Senior Executive Advisor for Identity Management
National Institute of Standards and Technology
The National Strategy for Trusted Identities in Cyberspace describes a vision of the future—an Identity Ecosystem—where individuals, businesses, and other organizations enjoy greater trust and security as they conduct sensitive transactions online. The Identity Ecosystem is a user-centric online environment, a set of technologies, policies, and agreed upon standards that securely supports transactions ranging from anonymous to fully authenticated and from low to high value.
Key attributes of the Identity Ecosystem include privacy, convenience, efficiency, ease-of-use, security, confidence, innovation, and choice.
Below are brief examples of how the Identity Ecosystem could work. More detailed versions of these and other examples are included in the Strategy.
Faster Online Errands—Mary is tired of memorizing dozens of passwords to conduct her personal online errands. She opts instead to get a smart card issued by her Internet service provider. She inserts the card into her computer and in a matter of minutes, with just clicks of her mouse, she is able to securely conduct business with her bank, mortgage company, and doctor, while also sending an email to her friend and checking her office calendar hosted by her employer.
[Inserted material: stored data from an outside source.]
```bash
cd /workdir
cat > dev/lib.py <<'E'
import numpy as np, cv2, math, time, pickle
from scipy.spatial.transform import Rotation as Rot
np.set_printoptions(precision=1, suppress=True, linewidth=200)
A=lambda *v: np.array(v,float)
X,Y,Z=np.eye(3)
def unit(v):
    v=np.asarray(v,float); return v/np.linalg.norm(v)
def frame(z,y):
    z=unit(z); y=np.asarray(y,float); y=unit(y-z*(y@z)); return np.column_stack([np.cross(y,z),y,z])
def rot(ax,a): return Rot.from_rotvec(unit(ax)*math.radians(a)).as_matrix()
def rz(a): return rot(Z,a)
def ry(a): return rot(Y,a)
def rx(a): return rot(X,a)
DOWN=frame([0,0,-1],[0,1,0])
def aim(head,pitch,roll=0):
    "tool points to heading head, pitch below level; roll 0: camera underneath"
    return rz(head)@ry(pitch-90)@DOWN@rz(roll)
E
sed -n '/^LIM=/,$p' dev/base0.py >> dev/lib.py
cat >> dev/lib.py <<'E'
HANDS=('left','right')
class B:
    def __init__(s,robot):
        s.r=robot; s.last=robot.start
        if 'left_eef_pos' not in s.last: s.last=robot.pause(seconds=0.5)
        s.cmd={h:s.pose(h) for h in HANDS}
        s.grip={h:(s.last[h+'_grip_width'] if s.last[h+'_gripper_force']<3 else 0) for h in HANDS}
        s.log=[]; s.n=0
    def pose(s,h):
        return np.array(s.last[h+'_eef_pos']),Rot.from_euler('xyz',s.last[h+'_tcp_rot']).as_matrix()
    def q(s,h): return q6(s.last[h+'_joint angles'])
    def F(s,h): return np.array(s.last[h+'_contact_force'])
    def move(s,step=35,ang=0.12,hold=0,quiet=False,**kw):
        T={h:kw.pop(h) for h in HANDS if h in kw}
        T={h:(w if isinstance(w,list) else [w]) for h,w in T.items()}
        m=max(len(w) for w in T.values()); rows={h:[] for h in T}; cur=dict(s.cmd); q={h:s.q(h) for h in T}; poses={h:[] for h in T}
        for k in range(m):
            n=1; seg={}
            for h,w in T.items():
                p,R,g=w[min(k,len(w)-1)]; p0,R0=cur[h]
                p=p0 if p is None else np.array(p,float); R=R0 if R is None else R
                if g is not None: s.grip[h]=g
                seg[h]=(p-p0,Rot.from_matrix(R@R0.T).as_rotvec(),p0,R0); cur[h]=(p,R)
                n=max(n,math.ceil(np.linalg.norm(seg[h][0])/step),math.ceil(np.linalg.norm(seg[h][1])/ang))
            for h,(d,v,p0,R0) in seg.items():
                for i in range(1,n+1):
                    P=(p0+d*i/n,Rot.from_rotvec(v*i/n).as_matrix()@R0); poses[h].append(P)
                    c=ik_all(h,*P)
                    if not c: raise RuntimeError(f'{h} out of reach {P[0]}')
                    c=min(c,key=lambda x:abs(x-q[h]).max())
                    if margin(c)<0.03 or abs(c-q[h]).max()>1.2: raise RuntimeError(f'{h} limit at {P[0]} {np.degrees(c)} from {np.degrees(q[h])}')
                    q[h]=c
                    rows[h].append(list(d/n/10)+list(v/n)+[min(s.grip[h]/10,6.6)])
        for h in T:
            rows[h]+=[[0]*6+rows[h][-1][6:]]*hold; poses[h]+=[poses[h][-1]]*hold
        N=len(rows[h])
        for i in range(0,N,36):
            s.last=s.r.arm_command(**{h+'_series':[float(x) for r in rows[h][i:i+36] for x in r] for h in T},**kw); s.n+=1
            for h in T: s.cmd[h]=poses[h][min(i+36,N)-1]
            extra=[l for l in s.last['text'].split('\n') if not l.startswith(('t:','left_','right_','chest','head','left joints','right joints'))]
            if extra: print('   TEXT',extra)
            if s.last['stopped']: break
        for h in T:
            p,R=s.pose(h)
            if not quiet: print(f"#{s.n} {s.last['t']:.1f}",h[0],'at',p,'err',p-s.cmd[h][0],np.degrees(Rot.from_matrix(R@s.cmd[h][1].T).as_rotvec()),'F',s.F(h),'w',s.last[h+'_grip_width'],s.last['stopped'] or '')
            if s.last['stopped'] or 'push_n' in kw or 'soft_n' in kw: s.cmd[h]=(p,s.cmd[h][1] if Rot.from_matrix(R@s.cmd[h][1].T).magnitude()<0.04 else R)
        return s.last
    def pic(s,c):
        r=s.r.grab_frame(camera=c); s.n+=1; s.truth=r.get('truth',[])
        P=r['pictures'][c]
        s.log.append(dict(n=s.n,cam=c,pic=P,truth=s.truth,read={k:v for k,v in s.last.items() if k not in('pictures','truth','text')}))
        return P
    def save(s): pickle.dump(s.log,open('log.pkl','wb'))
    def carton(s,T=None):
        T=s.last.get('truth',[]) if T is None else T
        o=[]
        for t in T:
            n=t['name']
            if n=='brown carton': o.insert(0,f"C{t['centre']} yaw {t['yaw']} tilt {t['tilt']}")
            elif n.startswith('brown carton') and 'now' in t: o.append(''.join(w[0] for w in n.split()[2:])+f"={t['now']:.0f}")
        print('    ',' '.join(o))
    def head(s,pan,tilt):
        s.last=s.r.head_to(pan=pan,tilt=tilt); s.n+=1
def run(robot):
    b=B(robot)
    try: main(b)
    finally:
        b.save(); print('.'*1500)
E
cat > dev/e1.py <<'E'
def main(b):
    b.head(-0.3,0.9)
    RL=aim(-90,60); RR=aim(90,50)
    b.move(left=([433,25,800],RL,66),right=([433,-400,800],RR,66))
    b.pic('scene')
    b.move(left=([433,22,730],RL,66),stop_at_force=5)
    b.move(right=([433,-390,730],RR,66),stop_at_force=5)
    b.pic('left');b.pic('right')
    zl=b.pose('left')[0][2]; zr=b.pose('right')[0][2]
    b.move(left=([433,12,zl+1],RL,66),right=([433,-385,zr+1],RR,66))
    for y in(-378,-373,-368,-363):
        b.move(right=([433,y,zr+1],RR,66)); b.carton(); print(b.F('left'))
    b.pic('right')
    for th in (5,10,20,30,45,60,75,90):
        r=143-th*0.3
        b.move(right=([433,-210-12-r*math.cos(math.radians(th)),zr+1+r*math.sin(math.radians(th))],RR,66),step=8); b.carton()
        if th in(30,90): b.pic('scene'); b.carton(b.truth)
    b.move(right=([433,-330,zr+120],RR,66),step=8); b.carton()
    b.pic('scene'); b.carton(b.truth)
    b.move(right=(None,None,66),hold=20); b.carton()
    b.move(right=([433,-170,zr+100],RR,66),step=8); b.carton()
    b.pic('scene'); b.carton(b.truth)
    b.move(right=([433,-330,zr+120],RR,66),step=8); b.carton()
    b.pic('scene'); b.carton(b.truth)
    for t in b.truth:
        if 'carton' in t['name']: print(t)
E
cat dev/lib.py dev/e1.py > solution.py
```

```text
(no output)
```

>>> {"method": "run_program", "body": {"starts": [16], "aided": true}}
Age Appropriate Access—Antonio, age 13, loves to visit online chat rooms to talk to other students his age. His parents give him permission to get an identity credential, stored on a keychain fob, from his school. The credential verifies his age so that he can visit chat rooms for adolescents, but it does not reveal his birth date, name, or other information. Nor does it inform the school about his online activities.
Smart Phone Transactions—Parvati does most of her online transactions using her smart phone. She downloads a "digital certificate" from an ID provider that resides as an application on her phone. Used with a single, short PIN or password, the phone's application is used to prove her identity. She can do all her sensitive transactions, even pay her taxes, through her smart phone without remembering complex passwords whenever and wherever it is convenient for her.
Efficient and Secure Business Operations—Juan owns a small business and is setting up a new online storefront. Without making large investments, he wants customers to know that his small firm can provide the same safety and privacy for their transactions as sites for larger companies. He agrees to follow the Identity Ecosystem privacy and security requirements, earning a "trustmark" logo for his Web site. To reduce his risk of fraud, he needs to know that his customers' credit cards or other payment mechanisms are valid and where to ship his merchandise. There are a number of different ID providers that can issue credentials that validate this information. Millions of individuals can now use his Web site without having to share extra personal information or even set up accounts with Juan's company. This saves his customers time, increases their confidence, and saves Juan money.
Enhanced Public Safety—Joel is a doctor. A devastating hurricane occurs close to his home. Using his interoperable ID credential embedded in his cell phone and issued by his employer, he logs in to a Web portal maintained by a federal agency. The site tells him that his medical specialty is urgently needed at a triage center nearby. When he arrives, officials at the center use his credential to verify that he is a licensed doctor, and Joel is able to provide medical attention for victims.